When Jesus was on the cross, dying from the most cruel and shameful death ever imagined by the Roman Empire, Scripture records seven things that he said to his disciples and those standing around before he died.  You would have to read all four of the gospel narratives to find all seven, because each gospel doesn’t have all seven.  
These words reveal some very important characteristics about our Lord.  They reveal his true nature.  The best way to really get to know someone for who they are, is to subject them to intense pressure.  All sorts of interesting thoughts and emotions come bubbling to the surface, some because they lose their inhibitions, others because they hold on to their core convictions to the very end.  
This is what Jesus did on the cross.  He held to his convictions to the bitter end.  The cross showed him to be true to the things that he had been saying and teaching all along, whereas a lesser man might have shown himself to be false when faced with such torture.  
“Father, forgive them, for they know not what they do.”  This is one of my favorite sayings of Jesus.  He’s not angry, he’s not resisting.  The Roman guards are nailing him to a cross, and he has pity on them.  He prays for them.  There is forgiveness in his heart, and mercy in his words, something that we see again when Jesus talks with the two criminals who have been crucified alongside him.  The one mocks Jesus, but the other appears to repent of his crimes, acknowledging that he has received his reward and says to Jesus, “Jesus, remember me when you come into your kingdom.”  
Again, Jesus feels nothing but pity and forgiveness and mercy, and he says to the man, “Truly, today you will be with me in paradise.”
What great love the Father has for us.
I’m going to skip around here a little bit, as this could really be an entire 7-week sermon series.  And while Jesus’ Words contain one of my favorite quotes of his, they also contain one that I find perhaps the most disturbing.
“My God, my God, why have you forsaken me?”
How many of us here can honestly say that we have not ever felt abandoned and alone?  Have you ever felt forsaken by God?  Have you ever felt tempted to just give up?
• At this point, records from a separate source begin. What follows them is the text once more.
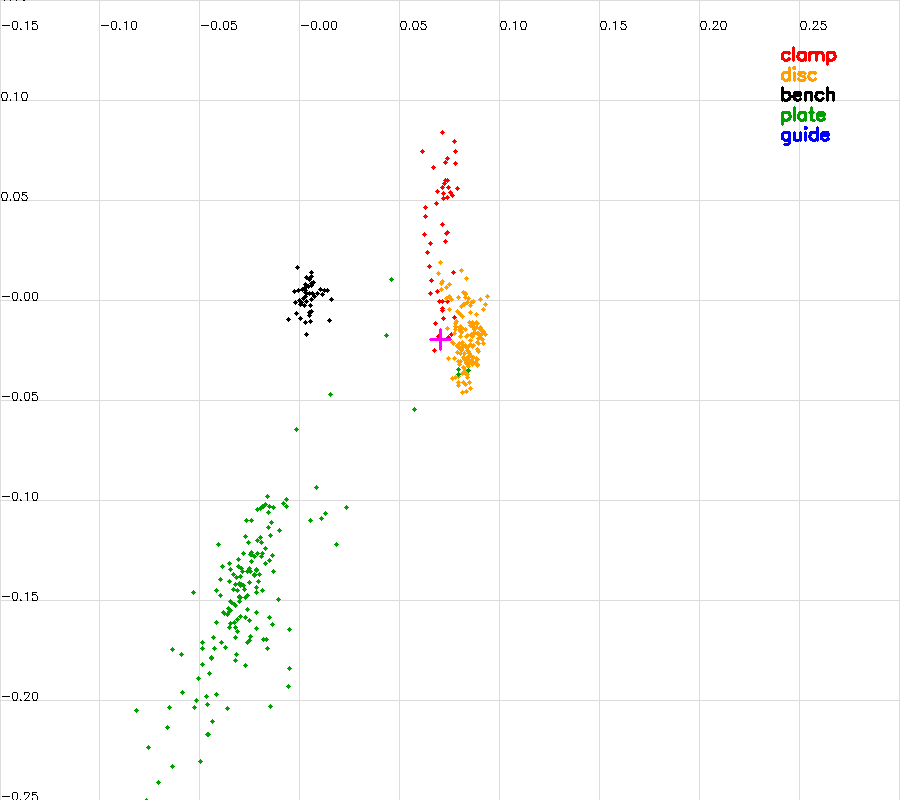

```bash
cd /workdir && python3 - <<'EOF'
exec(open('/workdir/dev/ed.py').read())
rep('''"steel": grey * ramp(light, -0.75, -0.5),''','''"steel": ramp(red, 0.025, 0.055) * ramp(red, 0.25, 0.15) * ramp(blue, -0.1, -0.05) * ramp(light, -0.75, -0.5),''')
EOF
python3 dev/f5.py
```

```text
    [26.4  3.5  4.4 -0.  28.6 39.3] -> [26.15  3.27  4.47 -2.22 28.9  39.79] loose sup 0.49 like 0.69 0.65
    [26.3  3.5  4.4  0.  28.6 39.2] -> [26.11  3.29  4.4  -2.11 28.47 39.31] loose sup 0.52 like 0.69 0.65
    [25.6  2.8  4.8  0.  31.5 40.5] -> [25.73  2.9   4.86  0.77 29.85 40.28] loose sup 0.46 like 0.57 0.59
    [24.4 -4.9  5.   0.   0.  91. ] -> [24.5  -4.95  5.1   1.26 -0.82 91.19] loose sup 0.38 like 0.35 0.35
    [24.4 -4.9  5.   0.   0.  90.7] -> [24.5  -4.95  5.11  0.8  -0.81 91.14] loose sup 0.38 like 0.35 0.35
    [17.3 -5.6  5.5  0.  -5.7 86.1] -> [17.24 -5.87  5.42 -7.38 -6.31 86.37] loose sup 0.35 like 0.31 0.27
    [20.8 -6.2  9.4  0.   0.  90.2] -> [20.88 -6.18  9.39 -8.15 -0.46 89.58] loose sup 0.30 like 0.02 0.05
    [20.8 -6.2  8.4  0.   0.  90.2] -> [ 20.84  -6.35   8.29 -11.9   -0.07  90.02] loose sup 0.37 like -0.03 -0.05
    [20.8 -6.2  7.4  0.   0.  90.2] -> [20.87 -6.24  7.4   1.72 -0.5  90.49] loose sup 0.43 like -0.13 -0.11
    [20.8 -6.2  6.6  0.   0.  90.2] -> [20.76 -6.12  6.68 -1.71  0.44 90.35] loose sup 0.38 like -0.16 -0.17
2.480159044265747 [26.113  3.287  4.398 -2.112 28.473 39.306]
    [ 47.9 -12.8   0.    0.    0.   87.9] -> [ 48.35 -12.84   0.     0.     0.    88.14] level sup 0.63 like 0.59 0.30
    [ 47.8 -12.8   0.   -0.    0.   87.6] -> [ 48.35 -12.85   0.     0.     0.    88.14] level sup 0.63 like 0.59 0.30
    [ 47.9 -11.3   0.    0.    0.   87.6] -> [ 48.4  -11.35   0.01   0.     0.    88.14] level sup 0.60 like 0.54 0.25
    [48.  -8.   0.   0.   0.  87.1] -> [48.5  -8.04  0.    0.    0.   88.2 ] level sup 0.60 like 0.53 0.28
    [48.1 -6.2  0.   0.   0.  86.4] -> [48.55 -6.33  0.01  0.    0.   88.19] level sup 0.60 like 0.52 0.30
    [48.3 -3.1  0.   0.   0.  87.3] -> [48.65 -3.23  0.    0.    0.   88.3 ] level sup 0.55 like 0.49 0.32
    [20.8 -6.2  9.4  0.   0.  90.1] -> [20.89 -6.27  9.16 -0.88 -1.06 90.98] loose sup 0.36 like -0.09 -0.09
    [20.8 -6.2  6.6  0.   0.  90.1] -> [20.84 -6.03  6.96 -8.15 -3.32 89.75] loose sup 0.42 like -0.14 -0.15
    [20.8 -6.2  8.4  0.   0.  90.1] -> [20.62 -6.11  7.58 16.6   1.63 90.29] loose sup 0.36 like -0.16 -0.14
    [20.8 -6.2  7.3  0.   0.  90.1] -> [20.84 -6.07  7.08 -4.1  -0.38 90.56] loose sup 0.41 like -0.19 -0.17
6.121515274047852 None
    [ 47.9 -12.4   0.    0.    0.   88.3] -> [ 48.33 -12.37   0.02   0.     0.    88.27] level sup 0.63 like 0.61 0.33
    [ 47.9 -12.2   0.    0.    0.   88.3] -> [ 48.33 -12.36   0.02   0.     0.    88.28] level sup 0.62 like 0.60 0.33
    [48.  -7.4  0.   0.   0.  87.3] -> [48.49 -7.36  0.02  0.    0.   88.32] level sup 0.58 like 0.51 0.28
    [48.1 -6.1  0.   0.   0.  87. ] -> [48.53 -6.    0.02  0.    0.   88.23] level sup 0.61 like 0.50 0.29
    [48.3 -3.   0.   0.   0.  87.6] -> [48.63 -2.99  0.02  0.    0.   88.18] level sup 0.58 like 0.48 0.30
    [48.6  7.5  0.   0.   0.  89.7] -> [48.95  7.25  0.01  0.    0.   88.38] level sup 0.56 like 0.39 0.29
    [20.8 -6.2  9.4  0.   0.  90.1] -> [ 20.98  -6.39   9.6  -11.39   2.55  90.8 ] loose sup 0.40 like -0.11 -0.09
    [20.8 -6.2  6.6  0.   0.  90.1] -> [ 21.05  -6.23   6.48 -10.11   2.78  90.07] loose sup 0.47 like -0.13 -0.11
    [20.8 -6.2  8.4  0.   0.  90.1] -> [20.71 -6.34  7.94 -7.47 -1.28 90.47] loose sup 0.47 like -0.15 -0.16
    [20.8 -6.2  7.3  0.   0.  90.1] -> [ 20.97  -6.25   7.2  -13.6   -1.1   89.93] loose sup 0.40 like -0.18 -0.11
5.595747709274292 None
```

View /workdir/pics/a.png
Jesus has been tortured and crucified, his disciples have abandoned him.  Peter, who was to be the Rock upon which the Church would be built, publicly denied Jesus 3 times!  The people all surround his cross and mock him.
What would you do?
The Greek actually says that Jesus shouted in a loud voice, “My God, my God, why have you forsaken me?”  
But God did not abandon His only Begotten Son.  
It has been pointed out that Psalm 22 runs through the entire Crucifixion narrative, with this verse being the first verse of the psalm.  As we read that psalm on Good Friday, we can see how it moves from despair, saying “I am a worm and not a man, scorned by mankind and despised by the people (v.6),” to complete hopelessness:
“I am poured out like water...my strength is dried up like a potsherd, and my tongue sticks to my jaws; you lay me in the dust of death (Vv. 14, 15).”  
But then the Psalm takes a positive tone, crying out to the Lord, in whom there is still hope.  It ends with a shout of triumph:
“The afflicted shall eat and be satisified; those who seek him shall praise the Lord!  All the ends of the earth shall remember and turn to the Lord, and all the families of the nations shall worship before you.”
Now, does that sound like abandonment?  Do you think Jesus would have chosen those particular words to exclaim if he truly felt abandoned by God?  Yes.  And no.  Jesus always chose his words very carefully, and very specifically.  
He knew what was coming, he knew the glory that awaited him, the glory for which he suffered.  But right at that moment, he was abandoned by God.  William Barclay says “that Jesus would not be Jesus unless he had plumbed the uttermost and ultimate depths of human experience.”  And there is no greater human experience than to feel alone and abandoned, even abandoned by God.  
Jesus came to forgive sins, and to live as one of us, experiencing the full range of human emotions and temptations, even the temptation to abandon the One who seemed to have abandoned Him.  He came to show us that God is with us, even though we don’t always feel or want His presence.
That’s what Jesus expresses in His last words on the cross.  In a nutshell.  So there is nothing left.  “It is finished,” he said, and gave up his spirit.  Amen.